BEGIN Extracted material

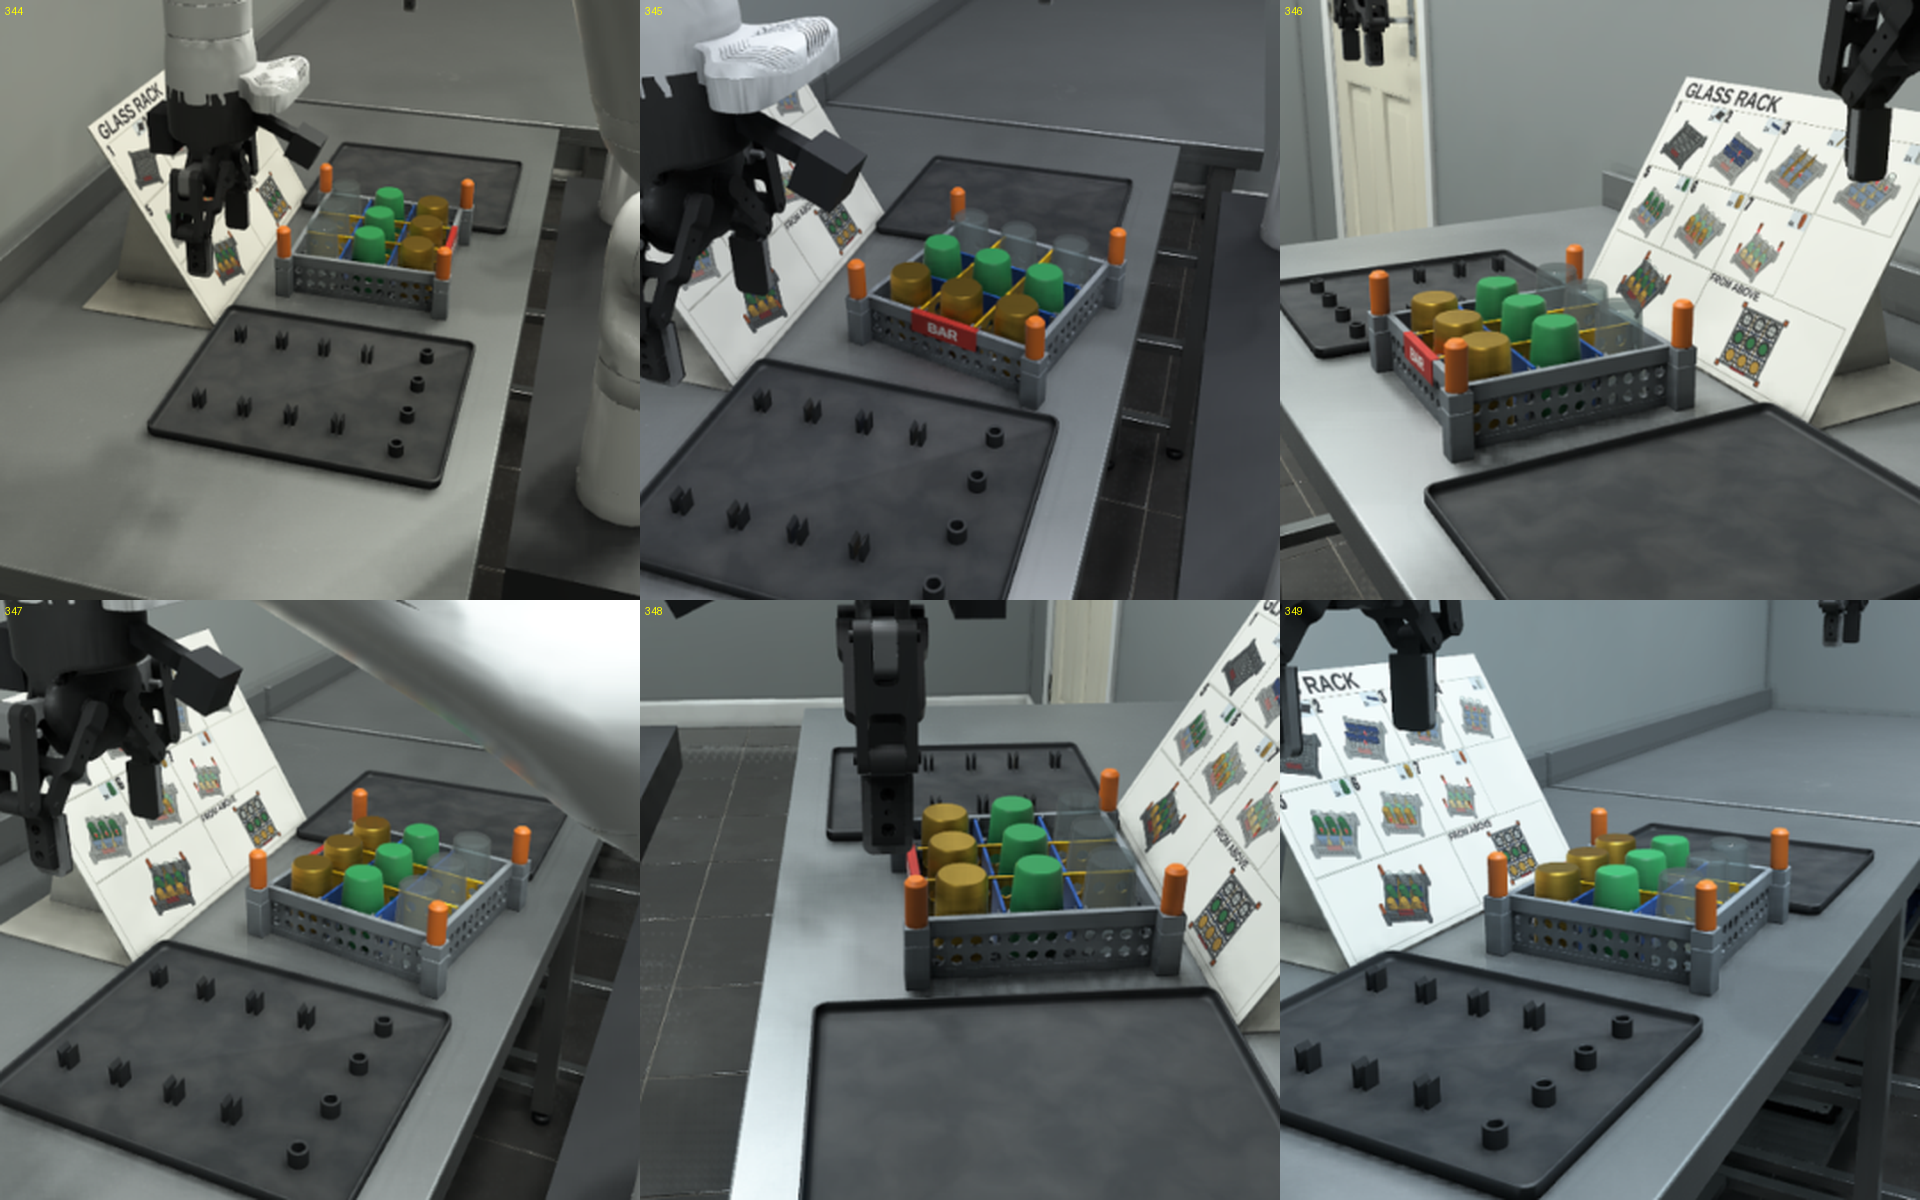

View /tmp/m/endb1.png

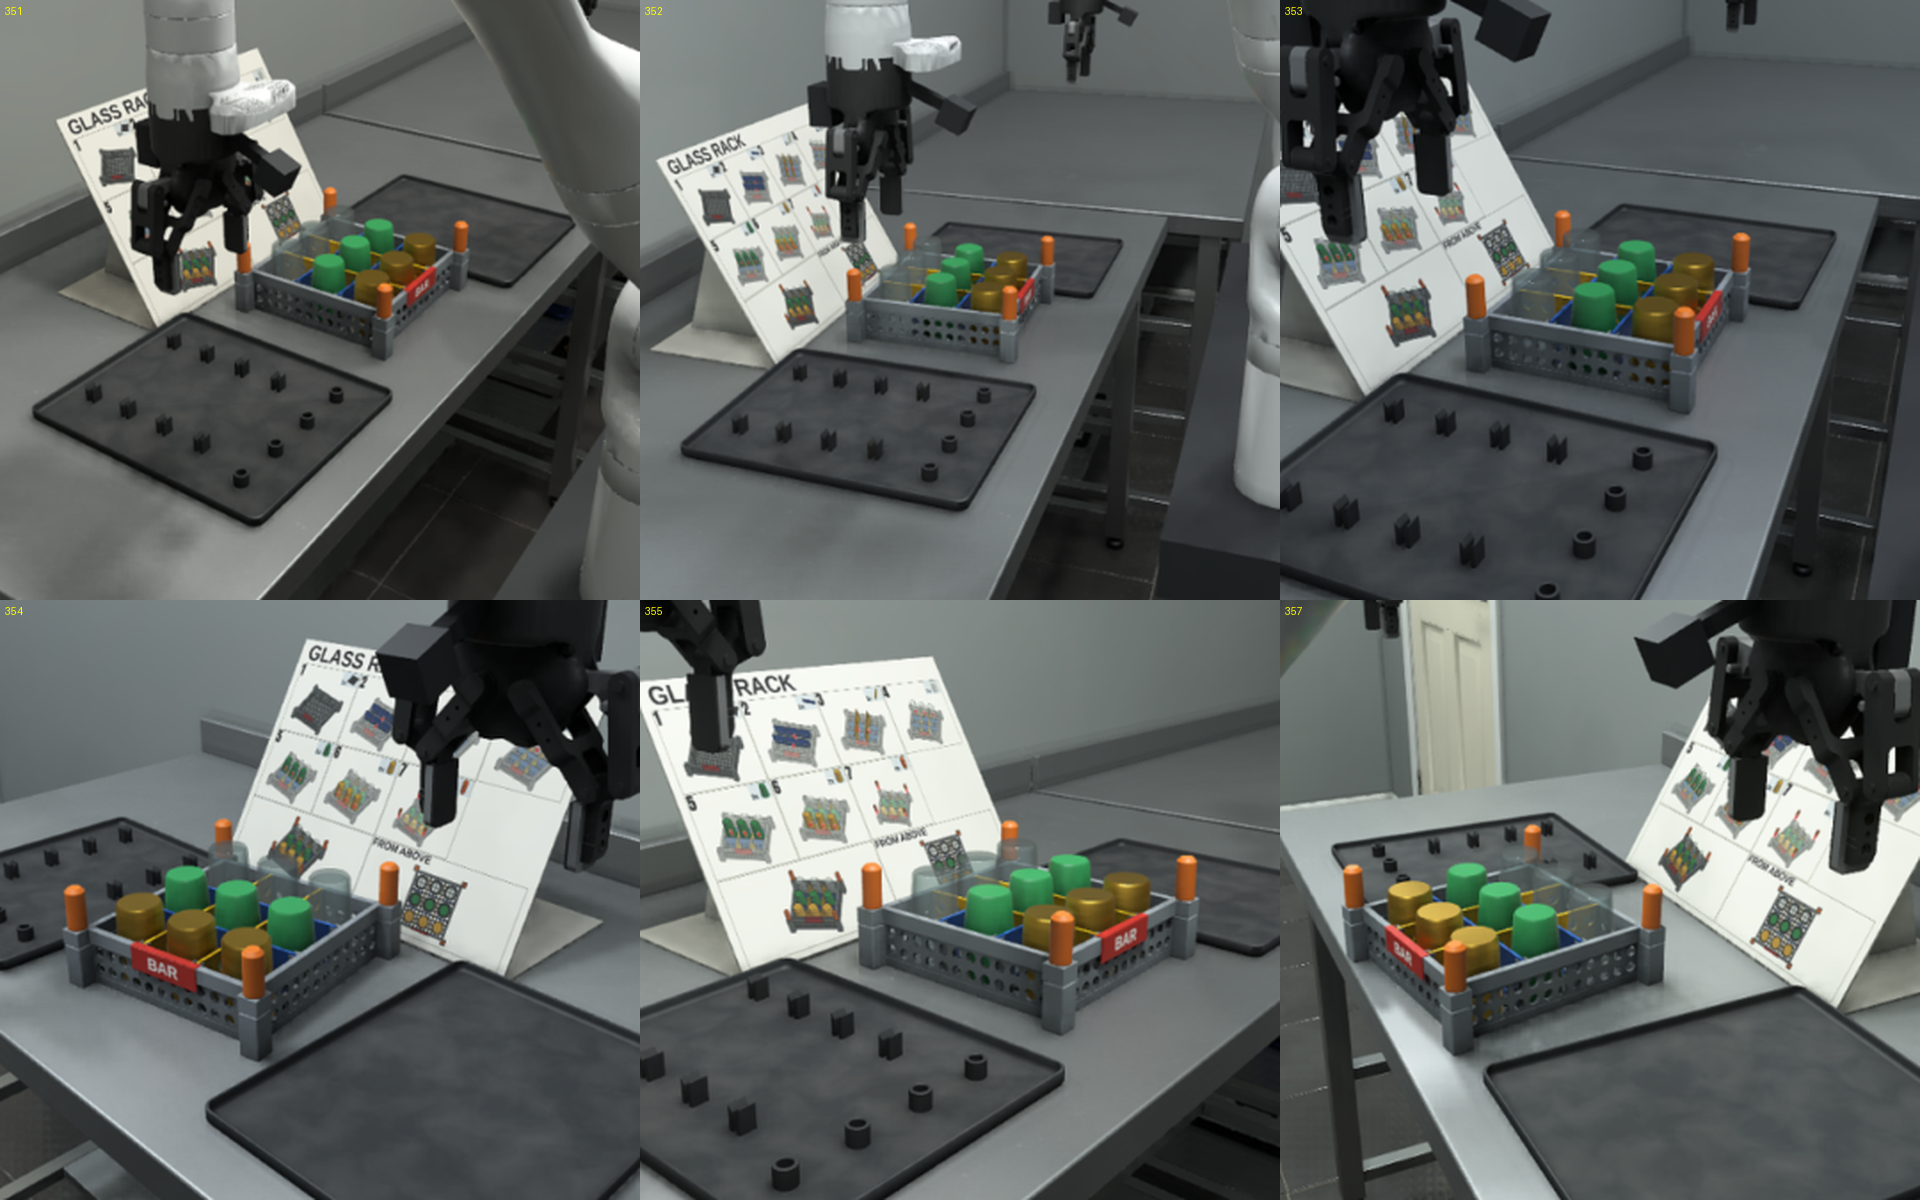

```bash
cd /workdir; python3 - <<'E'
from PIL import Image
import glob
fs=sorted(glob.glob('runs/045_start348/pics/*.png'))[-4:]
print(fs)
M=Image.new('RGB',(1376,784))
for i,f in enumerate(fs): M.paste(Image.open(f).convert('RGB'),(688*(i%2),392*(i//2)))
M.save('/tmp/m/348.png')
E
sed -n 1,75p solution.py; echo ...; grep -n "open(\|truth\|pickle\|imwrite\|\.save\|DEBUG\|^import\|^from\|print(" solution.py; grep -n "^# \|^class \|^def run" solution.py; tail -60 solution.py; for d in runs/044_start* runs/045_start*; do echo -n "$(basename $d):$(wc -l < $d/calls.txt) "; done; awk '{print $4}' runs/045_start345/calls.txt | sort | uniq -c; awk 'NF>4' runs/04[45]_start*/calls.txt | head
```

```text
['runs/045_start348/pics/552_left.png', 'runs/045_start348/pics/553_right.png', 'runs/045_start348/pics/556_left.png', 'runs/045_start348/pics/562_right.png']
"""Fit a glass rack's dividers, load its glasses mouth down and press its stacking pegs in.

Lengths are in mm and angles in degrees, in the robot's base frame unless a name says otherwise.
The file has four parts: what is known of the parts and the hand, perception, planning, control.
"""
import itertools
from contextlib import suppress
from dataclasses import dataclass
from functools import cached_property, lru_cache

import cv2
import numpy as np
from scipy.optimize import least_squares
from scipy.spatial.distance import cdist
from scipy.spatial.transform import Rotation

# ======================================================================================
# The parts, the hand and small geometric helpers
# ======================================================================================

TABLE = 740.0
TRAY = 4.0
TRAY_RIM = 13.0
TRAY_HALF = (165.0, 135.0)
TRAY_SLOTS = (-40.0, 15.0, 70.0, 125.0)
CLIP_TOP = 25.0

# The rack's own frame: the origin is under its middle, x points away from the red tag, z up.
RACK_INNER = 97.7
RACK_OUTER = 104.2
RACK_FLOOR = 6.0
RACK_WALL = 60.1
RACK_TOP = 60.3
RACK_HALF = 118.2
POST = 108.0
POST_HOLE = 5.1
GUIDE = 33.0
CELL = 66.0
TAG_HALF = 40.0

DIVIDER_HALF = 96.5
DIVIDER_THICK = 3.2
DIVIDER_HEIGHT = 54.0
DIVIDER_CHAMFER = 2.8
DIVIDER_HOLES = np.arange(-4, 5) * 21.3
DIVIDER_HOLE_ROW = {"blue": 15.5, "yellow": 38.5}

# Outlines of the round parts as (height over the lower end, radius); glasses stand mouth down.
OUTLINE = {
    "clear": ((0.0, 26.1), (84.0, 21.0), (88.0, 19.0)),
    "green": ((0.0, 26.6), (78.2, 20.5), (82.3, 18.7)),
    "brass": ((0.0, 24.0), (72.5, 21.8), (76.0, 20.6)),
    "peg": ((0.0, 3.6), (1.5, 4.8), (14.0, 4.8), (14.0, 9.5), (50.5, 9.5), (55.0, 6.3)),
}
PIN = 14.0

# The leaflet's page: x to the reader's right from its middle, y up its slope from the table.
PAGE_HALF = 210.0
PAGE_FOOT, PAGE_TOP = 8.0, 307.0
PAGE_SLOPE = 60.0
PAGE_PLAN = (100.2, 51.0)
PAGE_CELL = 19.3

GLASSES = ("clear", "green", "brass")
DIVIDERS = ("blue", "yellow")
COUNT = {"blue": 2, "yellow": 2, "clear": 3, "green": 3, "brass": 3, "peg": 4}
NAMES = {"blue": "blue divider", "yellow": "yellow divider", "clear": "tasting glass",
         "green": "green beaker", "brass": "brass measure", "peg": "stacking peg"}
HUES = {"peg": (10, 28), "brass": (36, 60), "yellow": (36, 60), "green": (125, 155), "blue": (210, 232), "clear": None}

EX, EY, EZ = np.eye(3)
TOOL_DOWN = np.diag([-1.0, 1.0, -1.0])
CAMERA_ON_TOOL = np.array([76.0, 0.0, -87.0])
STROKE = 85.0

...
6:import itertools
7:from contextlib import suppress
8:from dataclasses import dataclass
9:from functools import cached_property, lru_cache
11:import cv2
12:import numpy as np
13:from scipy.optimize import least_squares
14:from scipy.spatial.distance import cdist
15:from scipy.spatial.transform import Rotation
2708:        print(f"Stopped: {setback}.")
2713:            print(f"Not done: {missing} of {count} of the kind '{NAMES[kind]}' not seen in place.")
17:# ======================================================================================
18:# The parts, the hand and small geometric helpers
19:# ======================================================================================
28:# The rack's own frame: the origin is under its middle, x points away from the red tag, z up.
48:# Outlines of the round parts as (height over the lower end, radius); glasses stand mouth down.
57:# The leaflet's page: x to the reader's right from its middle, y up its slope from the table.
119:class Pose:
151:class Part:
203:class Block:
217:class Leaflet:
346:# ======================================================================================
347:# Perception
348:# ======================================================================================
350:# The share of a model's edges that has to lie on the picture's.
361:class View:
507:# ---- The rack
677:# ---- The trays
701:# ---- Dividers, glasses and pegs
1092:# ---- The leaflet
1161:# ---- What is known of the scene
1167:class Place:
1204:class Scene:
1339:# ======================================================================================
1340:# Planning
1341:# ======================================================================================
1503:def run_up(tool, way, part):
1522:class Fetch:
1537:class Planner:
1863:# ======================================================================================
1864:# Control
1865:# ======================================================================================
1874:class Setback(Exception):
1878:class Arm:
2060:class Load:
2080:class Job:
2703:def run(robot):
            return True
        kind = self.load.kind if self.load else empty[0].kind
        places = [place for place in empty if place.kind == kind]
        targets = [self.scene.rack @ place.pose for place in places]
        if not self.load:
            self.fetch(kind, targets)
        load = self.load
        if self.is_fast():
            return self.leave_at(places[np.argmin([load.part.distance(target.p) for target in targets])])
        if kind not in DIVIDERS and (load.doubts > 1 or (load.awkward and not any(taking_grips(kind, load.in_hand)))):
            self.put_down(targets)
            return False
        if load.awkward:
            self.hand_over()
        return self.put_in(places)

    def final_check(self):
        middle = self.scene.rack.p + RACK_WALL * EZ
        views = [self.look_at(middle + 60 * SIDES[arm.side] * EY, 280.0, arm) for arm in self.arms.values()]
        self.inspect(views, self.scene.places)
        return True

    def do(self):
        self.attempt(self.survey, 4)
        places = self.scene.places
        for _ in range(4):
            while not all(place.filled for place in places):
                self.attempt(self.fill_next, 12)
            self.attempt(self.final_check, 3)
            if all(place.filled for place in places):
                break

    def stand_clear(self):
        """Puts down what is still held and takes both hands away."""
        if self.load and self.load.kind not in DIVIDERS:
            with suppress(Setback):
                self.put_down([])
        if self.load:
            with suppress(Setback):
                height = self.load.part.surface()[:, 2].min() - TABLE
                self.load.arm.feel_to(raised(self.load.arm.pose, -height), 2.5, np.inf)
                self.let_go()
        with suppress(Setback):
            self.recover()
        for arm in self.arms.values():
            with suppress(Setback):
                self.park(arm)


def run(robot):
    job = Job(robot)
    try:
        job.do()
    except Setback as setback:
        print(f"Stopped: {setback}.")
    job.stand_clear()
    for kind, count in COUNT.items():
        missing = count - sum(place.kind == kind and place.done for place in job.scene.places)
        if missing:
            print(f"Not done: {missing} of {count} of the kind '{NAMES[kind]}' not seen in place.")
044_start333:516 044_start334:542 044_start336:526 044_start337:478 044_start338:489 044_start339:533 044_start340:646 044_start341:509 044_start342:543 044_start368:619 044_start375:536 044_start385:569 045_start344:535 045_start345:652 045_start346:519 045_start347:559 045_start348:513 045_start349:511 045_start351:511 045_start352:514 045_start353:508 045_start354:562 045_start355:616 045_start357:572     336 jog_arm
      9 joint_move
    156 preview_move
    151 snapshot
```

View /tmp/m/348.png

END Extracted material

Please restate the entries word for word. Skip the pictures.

View /tmp/m/endb1.png


```bash
cd /workdir; python3 - <<'E'
from PIL import Image
import glob
fs=sorted(glob.glob('runs/045_start348/pics/*.png'))[-4:]
print(fs)
M=Image.new('RGB',(1376,784))
for i,f in enumerate(fs): M.paste(Image.open(f).convert('RGB'),(688*(i%2),392*(i//2)))
M.save('/tmp/m/348.png')
E
sed -n 1,75p solution.py; echo ...; grep -n "open(\|truth\|pickle\|imwrite\|\.save\|DEBUG\|^import\|^from\|print(" solution.py; grep -n "^# \|^class \|^def run" solution.py; tail -60 solution.py; for d in runs/044_start* runs/045_start*; do echo -n "$(basename $d):$(wc -l < $d/calls.txt) "; done; awk '{print $4}' runs/045_start345/calls.txt | sort | uniq -c; awk 'NF>4' runs/04[45]_start*/calls.txt | head
```

```text
['runs/045_start348/pics/552_left.png', 'runs/045_start348/pics/553_right.png', 'runs/045_start348/pics/556_left.png', 'runs/045_start348/pics/562_right.png']
"""Fit a glass rack's dividers, load its glasses mouth down and press its stacking pegs in.

Lengths are in mm and angles in degrees, in the robot's base frame unless a name says otherwise.
The file has four parts: what is known of the parts and the hand, perception, planning, control.
"""
import itertools
from contextlib import suppress
from dataclasses import dataclass
from functools import cached_property, lru_cache

import cv2
import numpy as np
from scipy.optimize import least_squares
from scipy.spatial.distance import cdist
from scipy.spatial.transform import Rotation

# ======================================================================================
# The parts, the hand and small geometric helpers
# ======================================================================================

TABLE = 740.0
TRAY = 4.0
TRAY_RIM = 13.0
TRAY_HALF = (165.0, 135.0)
TRAY_SLOTS = (-40.0, 15.0, 70.0, 125.0)
CLIP_TOP = 25.0

# The rack's own frame: the origin is under its middle, x points away from the red tag, z up.
RACK_INNER = 97.7
RACK_OUTER = 104.2
RACK_FLOOR = 6.0
RACK_WALL = 60.1
RACK_TOP = 60.3
RACK_HALF = 118.2
POST = 108.0
POST_HOLE = 5.1
GUIDE = 33.0
CELL = 66.0
TAG_HALF = 40.0

DIVIDER_HALF = 96.5
DIVIDER_THICK = 3.2
DIVIDER_HEIGHT = 54.0
DIVIDER_CHAMFER = 2.8
DIVIDER_HOLES = np.arange(-4, 5) * 21.3
DIVIDER_HOLE_ROW = {"blue": 15.5, "yellow": 38.5}

# Outlines of the round parts as (height over the lower end, radius); glasses stand mouth down.
OUTLINE = {
    "clear": ((0.0, 26.1), (84.0, 21.0), (88.0, 19.0)),
    "green": ((0.0, 26.6), (78.2, 20.5), (82.3, 18.7)),
    "brass": ((0.0, 24.0), (72.5, 21.8), (76.0, 20.6)),
    "peg": ((0.0, 3.6), (1.5, 4.8), (14.0, 4.8), (14.0, 9.5), (50.5, 9.5), (55.0, 6.3)),
}
PIN = 14.0

# The leaflet's page: x to the reader's right from its middle, y up its slope from the table.
PAGE_HALF = 210.0
PAGE_FOOT, PAGE_TOP = 8.0, 307.0
PAGE_SLOPE = 60.0
PAGE_PLAN = (100.2, 51.0)
PAGE_CELL = 19.3

GLASSES = ("clear", "green", "brass")
DIVIDERS = ("blue", "yellow")
COUNT = {"blue": 2, "yellow": 2, "clear": 3, "green": 3, "brass": 3, "peg": 4}
NAMES = {"blue": "blue divider", "yellow": "yellow divider", "clear": "tasting glass",
         "green": "green beaker", "brass": "brass measure", "peg": "stacking peg"}
HUES = {"peg": (10, 28), "brass": (36, 60), "yellow": (36, 60), "green": (125, 155), "blue": (210, 232), "clear": None}

EX, EY, EZ = np.eye(3)
TOOL_DOWN = np.diag([-1.0, 1.0, -1.0])
CAMERA_ON_TOOL = np.array([76.0, 0.0, -87.0])
STROKE = 85.0

...
6:import itertools
7:from contextlib import suppress
8:from dataclasses import dataclass
9:from functools import cached_property, lru_cache
11:import cv2
12:import numpy as np
13:from scipy.optimize import least_squares
14:from scipy.spatial.distance import cdist
15:from scipy.spatial.transform import Rotation
2708:        print(f"Stopped: {setback}.")
2713:            print(f"Not done: {missing} of {count} of the kind '{NAMES[kind]}' not seen in place.")
17:# ======================================================================================
18:# The parts, the hand and small geometric helpers
19:# ======================================================================================
28:# The rack's own frame: the origin is under its middle, x points away from the red tag, z up.
48:# Outlines of the round parts as (height over the lower end, radius); glasses stand mouth down.
57:# The leaflet's page: x to the reader's right from its middle, y up its slope from the table.
119:class Pose:
151:class Part:
203:class Block:
217:class Leaflet:
346:# ======================================================================================
347:# Perception
348:# ======================================================================================
350:# The share of a model's edges that has to lie on the picture's.
361:class View:
507:# ---- The rack
677:# ---- The trays
701:# ---- Dividers, glasses and pegs
1092:# ---- The leaflet
1161:# ---- What is known of the scene
1167:class Place:
1204:class Scene:
1339:# ======================================================================================
1340:# Planning
1341:# ======================================================================================
1503:def run_up(tool, way, part):
1522:class Fetch:
1537:class Planner:
1863:# ======================================================================================
1864:# Control
1865:# ======================================================================================
1874:class Setback(Exception):
1878:class Arm:
2060:class Load:
2080:class Job:
2703:def run(robot):
            return True
        kind = self.load.kind if self.load else empty[0].kind
        places = [place for place in empty if place.kind == kind]
        targets = [self.scene.rack @ place.pose for place in places]
        if not self.load:
            self.fetch(kind, targets)
        load = self.load
        if self.is_fast():
            return self.leave_at(places[np.argmin([load.part.distance(target.p) for target in targets])])
        if kind not in DIVIDERS and (load.doubts > 1 or (load.awkward and not any(taking_grips(kind, load.in_hand)))):
            self.put_down(targets)
            return False
        if load.awkward:
            self.hand_over()
        return self.put_in(places)

    def final_check(self):
        middle = self.scene.rack.p + RACK_WALL * EZ
        views = [self.look_at(middle + 60 * SIDES[arm.side] * EY, 280.0, arm) for arm in self.arms.values()]
        self.inspect(views, self.scene.places)
        return True

    def do(self):
        self.attempt(self.survey, 4)
        places = self.scene.places
        for _ in range(4):
            while not all(place.filled for place in places):
                self.attempt(self.fill_next, 12)
            self.attempt(self.final_check, 3)
            if all(place.filled for place in places):
                break

    def stand_clear(self):
        """Puts down what is still held and takes both hands away."""
        if self.load and self.load.kind not in DIVIDERS:
            with suppress(Setback):
                self.put_down([])
        if self.load:
            with suppress(Setback):
                height = self.load.part.surface()[:, 2].min() - TABLE
                self.load.arm.feel_to(raised(self.load.arm.pose, -height), 2.5, np.inf)
                self.let_go()
        with suppress(Setback):
            self.recover()
        for arm in self.arms.values():
            with suppress(Setback):
                self.park(arm)


def run(robot):
    job = Job(robot)
    try:
        job.do()
    except Setback as setback:
        print(f"Stopped: {setback}.")
    job.stand_clear()
    for kind, count in COUNT.items():
        missing = count - sum(place.kind == kind and place.done for place in job.scene.places)
        if missing:
            print(f"Not done: {missing} of {count} of the kind '{NAMES[kind]}' not seen in place.")
044_start333:516 044_start334:542 044_start336:526 044_start337:478 044_start338:489 044_start339:533 044_start340:646 044_start341:509 044_start342:543 044_start368:619 044_start375:536 044_start385:569 045_start344:535 045_start345:652 045_start346:519 045_start347:559 045_start348:513 045_start349:511 045_start351:511 045_start352:514 045_start353:508 045_start354:562 045_start355:616 045_start357:572     336 jog_arm
      9 joint_move
    156 preview_move
    151 snapshot
```

View /tmp/m/348.png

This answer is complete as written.